The sky was bright and blue and no one
amongst them was eager to go back home. The sun flushed the west and peeped from
the placid lake. Flocks of crows, starlings and sparrows flew across the sky,
lured by the blooming west. Before long the moon emerged from behind the Nishat
garden and in course of time everything was painted silver. Every vagrant
thought of his lair and even the opium smokers decided upon going home.

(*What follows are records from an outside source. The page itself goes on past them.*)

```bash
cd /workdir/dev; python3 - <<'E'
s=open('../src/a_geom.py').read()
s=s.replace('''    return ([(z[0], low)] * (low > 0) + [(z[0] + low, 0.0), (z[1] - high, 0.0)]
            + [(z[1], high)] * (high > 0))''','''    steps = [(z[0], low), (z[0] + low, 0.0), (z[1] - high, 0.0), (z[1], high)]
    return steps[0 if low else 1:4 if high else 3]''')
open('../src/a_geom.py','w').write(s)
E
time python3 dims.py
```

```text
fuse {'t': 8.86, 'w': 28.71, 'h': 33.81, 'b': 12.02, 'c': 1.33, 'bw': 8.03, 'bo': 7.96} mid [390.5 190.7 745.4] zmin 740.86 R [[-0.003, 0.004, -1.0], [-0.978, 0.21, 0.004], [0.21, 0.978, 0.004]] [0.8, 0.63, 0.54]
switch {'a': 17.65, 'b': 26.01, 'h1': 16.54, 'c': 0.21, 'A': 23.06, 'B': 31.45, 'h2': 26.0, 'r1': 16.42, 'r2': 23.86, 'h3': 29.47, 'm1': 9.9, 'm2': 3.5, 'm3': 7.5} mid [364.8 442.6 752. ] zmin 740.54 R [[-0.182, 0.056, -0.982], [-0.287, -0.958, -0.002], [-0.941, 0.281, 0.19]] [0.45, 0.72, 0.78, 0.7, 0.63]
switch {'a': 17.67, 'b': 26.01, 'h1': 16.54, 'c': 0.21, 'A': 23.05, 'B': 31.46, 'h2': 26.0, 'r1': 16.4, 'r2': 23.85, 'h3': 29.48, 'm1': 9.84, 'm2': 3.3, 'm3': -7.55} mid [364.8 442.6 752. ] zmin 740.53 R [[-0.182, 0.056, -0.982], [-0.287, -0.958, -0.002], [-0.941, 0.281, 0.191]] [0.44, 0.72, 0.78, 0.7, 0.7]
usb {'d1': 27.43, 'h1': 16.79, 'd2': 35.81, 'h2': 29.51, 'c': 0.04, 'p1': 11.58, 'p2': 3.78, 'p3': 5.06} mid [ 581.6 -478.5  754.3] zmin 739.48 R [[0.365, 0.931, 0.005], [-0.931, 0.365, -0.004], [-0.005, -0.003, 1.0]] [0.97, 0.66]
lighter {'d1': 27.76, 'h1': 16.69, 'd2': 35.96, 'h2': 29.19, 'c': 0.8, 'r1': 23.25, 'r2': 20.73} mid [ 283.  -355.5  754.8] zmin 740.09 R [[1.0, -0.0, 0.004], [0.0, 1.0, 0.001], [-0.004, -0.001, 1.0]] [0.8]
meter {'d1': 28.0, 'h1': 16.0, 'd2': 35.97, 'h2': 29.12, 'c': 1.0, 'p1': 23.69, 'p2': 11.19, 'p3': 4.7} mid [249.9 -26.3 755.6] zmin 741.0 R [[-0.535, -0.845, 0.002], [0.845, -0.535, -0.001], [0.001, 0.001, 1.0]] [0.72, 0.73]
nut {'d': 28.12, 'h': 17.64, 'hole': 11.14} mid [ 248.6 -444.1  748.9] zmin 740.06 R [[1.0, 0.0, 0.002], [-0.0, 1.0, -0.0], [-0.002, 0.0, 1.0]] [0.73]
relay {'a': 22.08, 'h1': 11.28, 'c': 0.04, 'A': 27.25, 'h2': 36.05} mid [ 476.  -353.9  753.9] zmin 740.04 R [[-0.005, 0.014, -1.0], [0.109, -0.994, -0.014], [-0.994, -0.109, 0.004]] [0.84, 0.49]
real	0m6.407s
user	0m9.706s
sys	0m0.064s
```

No boat was visible in the direction in
which they went. But it was silver, silver everywhere and who would need a boat
in such an atmosphere! When they reached near the edge of the water, only one of
them doubted that it was not a continuation of land. The others had no such
doubt and to reassure him that what they said was correct they lifted the thin
skull cap off his head and hurled it on the water ahead of them. The skull cap,
of course, floated on water which convinced the other that they were equally
safe. Two of them led the van and in a few moments they found themselves steeped
in water, especially the one loaded with pots. But the cold douche washed the
vapours of opium off their heads and they promptly retraced their steps and
saved themselves but could not salvage the pots!